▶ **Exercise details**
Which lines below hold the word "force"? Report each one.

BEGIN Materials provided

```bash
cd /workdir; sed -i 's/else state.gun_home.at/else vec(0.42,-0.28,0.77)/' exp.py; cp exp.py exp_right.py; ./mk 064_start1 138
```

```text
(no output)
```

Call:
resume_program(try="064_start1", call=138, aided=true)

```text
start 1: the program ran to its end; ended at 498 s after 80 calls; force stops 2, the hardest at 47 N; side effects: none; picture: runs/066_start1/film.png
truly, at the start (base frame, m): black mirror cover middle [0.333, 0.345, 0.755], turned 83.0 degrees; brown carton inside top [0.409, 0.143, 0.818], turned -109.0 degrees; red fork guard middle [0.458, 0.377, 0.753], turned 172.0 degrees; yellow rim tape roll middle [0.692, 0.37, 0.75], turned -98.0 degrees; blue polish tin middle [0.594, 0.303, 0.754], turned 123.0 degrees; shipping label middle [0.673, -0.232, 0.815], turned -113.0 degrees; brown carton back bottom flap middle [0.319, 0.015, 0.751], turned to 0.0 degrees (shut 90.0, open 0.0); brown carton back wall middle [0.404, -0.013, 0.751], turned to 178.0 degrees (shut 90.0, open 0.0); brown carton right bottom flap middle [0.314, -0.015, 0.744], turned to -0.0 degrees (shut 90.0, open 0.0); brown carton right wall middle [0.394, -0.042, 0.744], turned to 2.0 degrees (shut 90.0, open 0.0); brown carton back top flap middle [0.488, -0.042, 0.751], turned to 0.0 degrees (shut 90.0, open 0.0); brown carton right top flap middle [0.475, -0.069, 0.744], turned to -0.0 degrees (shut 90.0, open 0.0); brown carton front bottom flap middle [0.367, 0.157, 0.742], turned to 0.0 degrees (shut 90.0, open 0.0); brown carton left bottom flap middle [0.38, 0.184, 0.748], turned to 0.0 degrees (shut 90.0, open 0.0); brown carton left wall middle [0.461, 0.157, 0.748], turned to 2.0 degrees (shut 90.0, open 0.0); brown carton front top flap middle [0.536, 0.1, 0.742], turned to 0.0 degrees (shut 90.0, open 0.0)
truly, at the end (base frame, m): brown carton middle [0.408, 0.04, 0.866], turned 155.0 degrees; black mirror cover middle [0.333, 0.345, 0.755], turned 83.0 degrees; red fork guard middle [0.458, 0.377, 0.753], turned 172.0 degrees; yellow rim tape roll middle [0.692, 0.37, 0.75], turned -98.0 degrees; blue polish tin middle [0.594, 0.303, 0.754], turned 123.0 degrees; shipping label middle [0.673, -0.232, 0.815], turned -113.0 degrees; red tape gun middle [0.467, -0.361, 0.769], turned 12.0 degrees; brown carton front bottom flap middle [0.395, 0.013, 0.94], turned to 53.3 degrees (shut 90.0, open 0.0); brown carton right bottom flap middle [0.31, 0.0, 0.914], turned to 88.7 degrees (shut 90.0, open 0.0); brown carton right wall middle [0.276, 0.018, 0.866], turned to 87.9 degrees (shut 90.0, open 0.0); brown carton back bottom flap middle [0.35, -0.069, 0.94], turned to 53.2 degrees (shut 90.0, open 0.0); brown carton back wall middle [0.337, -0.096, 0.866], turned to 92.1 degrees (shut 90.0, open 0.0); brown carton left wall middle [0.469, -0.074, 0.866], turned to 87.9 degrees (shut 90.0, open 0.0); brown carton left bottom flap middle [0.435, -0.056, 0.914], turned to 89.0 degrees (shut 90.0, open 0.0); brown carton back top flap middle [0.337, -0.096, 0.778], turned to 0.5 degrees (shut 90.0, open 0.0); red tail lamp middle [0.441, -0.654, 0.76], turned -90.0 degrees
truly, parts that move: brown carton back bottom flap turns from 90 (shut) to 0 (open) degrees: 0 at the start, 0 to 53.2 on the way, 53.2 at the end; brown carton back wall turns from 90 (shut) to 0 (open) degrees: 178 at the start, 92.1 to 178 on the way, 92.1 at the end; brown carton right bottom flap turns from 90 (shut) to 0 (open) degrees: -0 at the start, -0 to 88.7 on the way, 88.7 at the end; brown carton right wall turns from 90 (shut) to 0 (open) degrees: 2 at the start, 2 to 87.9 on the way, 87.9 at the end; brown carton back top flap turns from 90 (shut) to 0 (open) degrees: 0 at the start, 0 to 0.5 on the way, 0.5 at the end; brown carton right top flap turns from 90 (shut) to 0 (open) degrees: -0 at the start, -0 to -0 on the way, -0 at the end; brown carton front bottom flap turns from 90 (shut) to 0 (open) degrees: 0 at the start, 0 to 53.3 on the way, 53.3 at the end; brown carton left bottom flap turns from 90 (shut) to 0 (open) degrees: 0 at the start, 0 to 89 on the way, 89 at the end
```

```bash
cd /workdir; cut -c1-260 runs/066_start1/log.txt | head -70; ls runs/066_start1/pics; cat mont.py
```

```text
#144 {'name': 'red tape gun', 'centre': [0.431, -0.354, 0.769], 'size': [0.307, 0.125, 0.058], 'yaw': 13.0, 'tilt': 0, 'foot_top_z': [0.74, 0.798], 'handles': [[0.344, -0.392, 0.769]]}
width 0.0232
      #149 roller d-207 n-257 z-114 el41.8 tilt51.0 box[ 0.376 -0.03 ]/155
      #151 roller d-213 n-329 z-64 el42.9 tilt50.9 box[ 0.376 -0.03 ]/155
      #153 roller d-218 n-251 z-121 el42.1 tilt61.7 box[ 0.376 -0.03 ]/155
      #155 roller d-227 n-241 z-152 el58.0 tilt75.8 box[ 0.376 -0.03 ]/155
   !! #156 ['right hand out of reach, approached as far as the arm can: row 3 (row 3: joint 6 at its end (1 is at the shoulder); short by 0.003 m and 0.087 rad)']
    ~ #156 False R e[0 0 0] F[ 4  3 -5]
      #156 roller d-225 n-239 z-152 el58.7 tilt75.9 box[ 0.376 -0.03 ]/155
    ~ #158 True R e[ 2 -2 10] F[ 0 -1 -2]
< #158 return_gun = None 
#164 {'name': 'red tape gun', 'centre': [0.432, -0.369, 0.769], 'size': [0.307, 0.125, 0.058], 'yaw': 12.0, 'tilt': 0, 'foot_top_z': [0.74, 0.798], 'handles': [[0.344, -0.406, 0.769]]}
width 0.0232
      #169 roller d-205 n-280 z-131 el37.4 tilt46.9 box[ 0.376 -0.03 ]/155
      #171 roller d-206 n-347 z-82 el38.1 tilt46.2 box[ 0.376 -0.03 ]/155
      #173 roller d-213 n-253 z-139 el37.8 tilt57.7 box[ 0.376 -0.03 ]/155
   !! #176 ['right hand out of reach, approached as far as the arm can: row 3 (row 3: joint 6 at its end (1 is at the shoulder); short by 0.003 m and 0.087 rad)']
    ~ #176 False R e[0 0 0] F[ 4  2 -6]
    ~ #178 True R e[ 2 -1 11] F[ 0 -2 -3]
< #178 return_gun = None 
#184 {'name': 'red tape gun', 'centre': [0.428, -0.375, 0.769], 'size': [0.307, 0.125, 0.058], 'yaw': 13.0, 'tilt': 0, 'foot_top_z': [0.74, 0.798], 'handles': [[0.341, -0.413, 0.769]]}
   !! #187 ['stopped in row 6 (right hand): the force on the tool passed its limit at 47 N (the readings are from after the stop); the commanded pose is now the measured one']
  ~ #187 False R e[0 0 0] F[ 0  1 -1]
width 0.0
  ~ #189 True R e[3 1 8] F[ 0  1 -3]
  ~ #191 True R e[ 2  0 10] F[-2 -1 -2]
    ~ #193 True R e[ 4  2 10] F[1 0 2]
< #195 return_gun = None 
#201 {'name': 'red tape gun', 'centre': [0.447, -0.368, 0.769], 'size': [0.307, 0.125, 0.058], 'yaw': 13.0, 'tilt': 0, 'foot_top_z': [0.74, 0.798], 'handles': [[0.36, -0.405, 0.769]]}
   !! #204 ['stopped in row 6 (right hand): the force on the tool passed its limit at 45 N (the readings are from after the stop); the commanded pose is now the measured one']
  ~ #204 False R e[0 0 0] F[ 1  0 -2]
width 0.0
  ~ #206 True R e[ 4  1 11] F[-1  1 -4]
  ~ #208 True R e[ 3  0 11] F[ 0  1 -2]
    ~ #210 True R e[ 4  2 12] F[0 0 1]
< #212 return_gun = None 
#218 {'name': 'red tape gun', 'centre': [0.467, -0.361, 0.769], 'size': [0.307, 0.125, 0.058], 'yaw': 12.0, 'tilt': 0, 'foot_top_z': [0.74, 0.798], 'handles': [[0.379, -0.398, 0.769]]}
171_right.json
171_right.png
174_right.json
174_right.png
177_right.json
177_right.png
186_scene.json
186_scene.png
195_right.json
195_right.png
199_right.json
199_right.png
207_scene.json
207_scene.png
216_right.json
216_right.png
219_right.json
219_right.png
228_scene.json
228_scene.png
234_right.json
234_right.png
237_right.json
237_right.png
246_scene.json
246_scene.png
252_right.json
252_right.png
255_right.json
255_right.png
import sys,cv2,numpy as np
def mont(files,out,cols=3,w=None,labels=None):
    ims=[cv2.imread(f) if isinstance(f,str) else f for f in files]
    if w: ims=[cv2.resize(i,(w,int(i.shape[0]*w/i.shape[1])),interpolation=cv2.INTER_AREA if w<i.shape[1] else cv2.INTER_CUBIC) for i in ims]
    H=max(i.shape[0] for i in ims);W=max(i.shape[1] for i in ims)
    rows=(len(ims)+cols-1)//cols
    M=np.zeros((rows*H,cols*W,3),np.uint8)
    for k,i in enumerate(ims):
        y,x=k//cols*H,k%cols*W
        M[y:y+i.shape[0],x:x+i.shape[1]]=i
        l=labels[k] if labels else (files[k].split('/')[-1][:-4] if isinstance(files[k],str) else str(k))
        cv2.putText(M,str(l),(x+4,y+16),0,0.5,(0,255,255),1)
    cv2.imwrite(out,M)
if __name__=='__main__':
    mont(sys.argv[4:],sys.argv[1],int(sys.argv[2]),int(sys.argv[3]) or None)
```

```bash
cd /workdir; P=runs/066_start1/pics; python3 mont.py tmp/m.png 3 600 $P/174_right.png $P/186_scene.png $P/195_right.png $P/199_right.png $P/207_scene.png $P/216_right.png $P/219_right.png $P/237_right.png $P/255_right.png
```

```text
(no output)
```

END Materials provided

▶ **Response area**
start 1: the program ran to its end; ended at 498 s after 80 calls; force stops 2, the hardest at 47 N; side effects: none; picture: runs/066_start1/film.png
   !! #187 ['stopped in row 6 (right hand): the force on the tool passed its limit at 47 N (the readings are from after the stop); the commanded pose is now the measured one']
   !! #204 ['stopped in row 6 (right hand): the force on the tool passed its limit at 45 N (the readings are from after the stop); the commanded pose is now the measured one']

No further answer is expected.